Monitoring system for mixers

Project description

A large food plant producing bakery product (export company), had demand for the mixers monitoring system. This system intended to be a part of the complex product tracking system along the production line.
The operation of the mixer is one of the key points in the product quality. There are many different recipes (hundreds) for the mixer machine.
Due to big number of recipes which are constantly being changed, the HMI panel stores few main recipes, which then operators may modify on demand before mixing cycle.
To further improve control over the mixing process, the enterprise decided to implement a system which would allow:

• To log process sequence – start and stop time, moments of turning different speeds on, pauses between process steps (e.g, between mixing stop and discharge etc.), aiming to check operation, check actual recipe (operator input) to set recipe match.
• To record dough cooling process during mixing cycle, to optimize cooling process.
• To record actual dough temperature during discharge, using external temperature sensor. This sensor is installed in the pipe (dough is pumped though the pipe) and connected to panel indicator of TRM series(Owen). The dough starts to self-heat after discharge, so the operator have to carefully watch for the time when sensor temperature changes from air to dough temperature.
• To store data for a long time for the following analysis. Since the product was frozen, stored and sent to customers (mainly abroad ones) after quite long time, in case of customer’s claims the plant had to be able to analyze the source of the problem using logged mixer data.

Initial system structure

• Mixer control panel with:
  • Rockwell MicroLogix 1200 PLC
  • HMI operator panel
  • Temperature indicator TRM-202

Existing drawbacks

• The recipes were constantly changed by operators, instead of selecting, and this lead to mistypes. Besides this, operator could also violate process sequence, e.g. by waiting too long before discharging. Without logging system, it were hard to judge if the problems were caused by operator actions.
• The temperature during discharge were very uncertain, depending on when the operator started to watch the sensor. Best method would be to automatically find low temperature minimum point on the temperature graph.
• These are comlicated tasks for the HMI & PLC – interface with graphs, large database (printing and reporting) and programming not supported communication protocol (like TRM-202’s native Owen protocol). At the same time, the plant works in 3 shifts every day, and has only 1-2 days for maintenance, so the tecnical staff just has no time to develop and comission project for such task in running hours. Any downtime is unaccepptable.

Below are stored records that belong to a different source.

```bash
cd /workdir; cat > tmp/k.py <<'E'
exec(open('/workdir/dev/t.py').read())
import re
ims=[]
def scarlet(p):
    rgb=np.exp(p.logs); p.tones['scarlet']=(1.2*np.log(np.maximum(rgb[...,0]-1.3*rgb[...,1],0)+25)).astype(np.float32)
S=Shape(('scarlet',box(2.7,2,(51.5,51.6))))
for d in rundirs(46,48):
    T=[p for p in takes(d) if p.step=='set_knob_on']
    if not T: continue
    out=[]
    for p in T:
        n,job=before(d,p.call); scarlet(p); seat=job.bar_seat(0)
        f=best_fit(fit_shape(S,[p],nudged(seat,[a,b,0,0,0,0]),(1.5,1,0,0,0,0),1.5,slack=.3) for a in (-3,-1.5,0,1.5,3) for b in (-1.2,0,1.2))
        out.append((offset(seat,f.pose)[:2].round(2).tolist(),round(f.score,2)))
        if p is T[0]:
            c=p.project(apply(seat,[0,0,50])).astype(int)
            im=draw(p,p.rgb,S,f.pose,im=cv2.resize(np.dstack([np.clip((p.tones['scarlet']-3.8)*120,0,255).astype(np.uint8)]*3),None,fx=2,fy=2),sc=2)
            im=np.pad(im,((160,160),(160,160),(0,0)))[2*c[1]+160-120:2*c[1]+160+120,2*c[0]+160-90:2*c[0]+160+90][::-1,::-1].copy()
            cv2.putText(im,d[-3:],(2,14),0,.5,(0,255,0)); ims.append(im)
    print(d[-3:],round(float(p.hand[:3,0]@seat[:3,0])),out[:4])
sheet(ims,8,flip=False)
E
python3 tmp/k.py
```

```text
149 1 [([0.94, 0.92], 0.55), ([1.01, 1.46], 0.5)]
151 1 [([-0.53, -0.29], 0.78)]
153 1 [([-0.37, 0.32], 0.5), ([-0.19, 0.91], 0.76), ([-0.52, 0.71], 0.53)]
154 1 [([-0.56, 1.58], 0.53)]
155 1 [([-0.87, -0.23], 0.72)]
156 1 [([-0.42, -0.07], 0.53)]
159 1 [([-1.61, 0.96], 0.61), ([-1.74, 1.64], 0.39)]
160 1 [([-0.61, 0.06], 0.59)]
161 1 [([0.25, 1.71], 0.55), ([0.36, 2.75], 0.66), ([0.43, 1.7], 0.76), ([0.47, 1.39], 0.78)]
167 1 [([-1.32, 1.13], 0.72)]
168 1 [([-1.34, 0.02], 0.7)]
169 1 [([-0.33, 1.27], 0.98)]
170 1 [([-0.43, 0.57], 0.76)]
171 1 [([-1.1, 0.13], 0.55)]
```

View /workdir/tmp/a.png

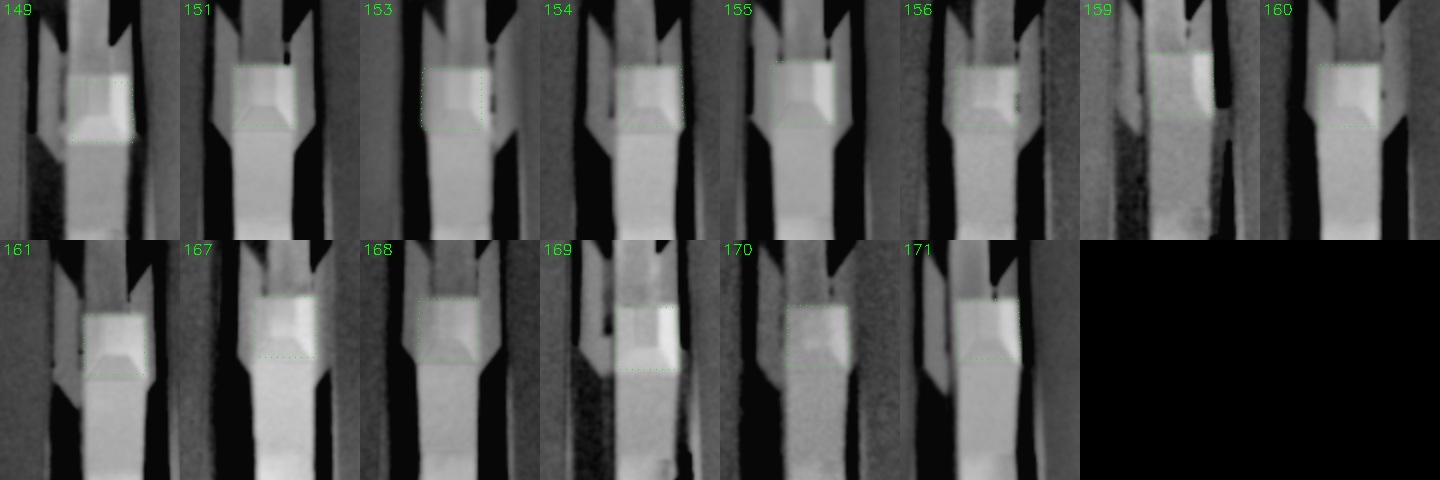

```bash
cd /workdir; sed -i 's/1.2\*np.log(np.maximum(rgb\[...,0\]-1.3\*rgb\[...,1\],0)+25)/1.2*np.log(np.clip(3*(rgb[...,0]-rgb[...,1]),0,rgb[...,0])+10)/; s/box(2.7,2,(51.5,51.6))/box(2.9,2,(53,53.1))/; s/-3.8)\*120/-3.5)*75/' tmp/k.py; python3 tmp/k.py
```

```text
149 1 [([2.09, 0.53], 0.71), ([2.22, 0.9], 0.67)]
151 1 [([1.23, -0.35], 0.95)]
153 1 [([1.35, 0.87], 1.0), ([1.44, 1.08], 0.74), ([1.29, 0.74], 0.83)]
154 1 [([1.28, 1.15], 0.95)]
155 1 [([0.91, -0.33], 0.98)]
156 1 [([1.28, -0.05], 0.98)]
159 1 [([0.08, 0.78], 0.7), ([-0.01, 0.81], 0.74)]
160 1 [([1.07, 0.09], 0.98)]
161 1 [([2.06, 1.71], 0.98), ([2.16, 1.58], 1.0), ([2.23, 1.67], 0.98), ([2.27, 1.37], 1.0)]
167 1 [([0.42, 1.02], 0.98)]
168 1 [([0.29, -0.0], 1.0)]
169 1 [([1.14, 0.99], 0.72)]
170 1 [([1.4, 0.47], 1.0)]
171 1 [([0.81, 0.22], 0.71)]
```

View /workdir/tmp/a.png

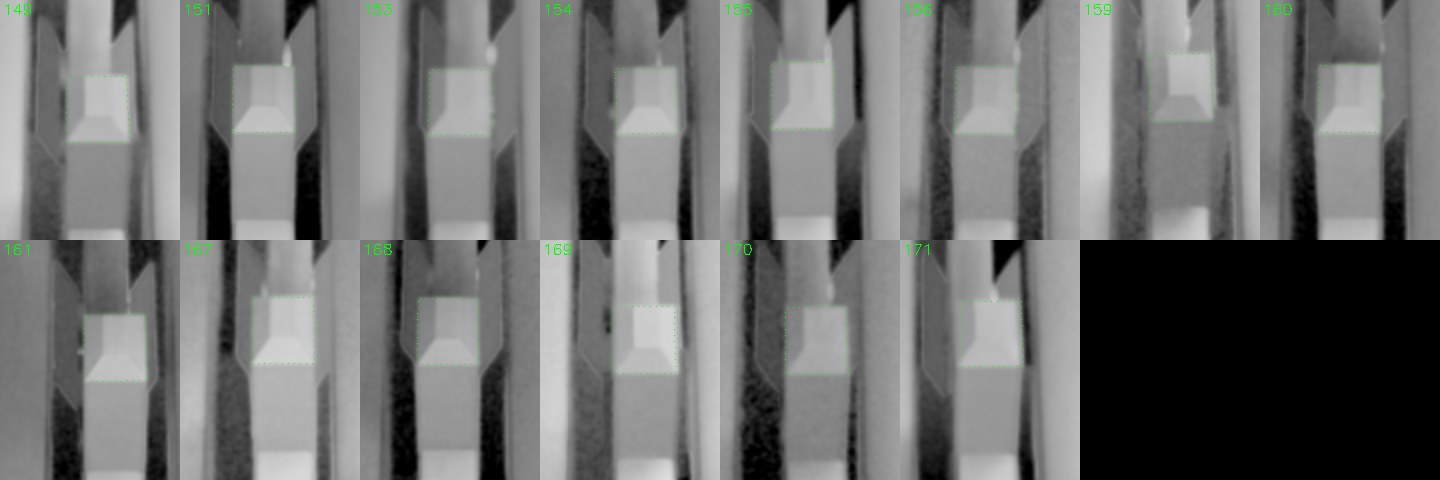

So, the demand was for the solution at reasonable price, which would allow to quickly, using configuration mode get an application to log and monitor the mixer machine.

Project implementation with WebHMI

WebHMI’s features leveraged quick and efficient solution of the task:

• PLC was connected using USB/232 converter to serial port with open DF1 protocol.
• TRM-202 was connected via RS-485 with Owen communication protocol
• The reports was configured using WebHMI’s event and scripts mechanisms, not interfering PLC program.
• Data is visualized using web interface – the staff just browse WebHMI on LAN and views or prints the required report for interested date/time. This data can be read from WebHMI by business application (1C, Excel etc.) using API calls.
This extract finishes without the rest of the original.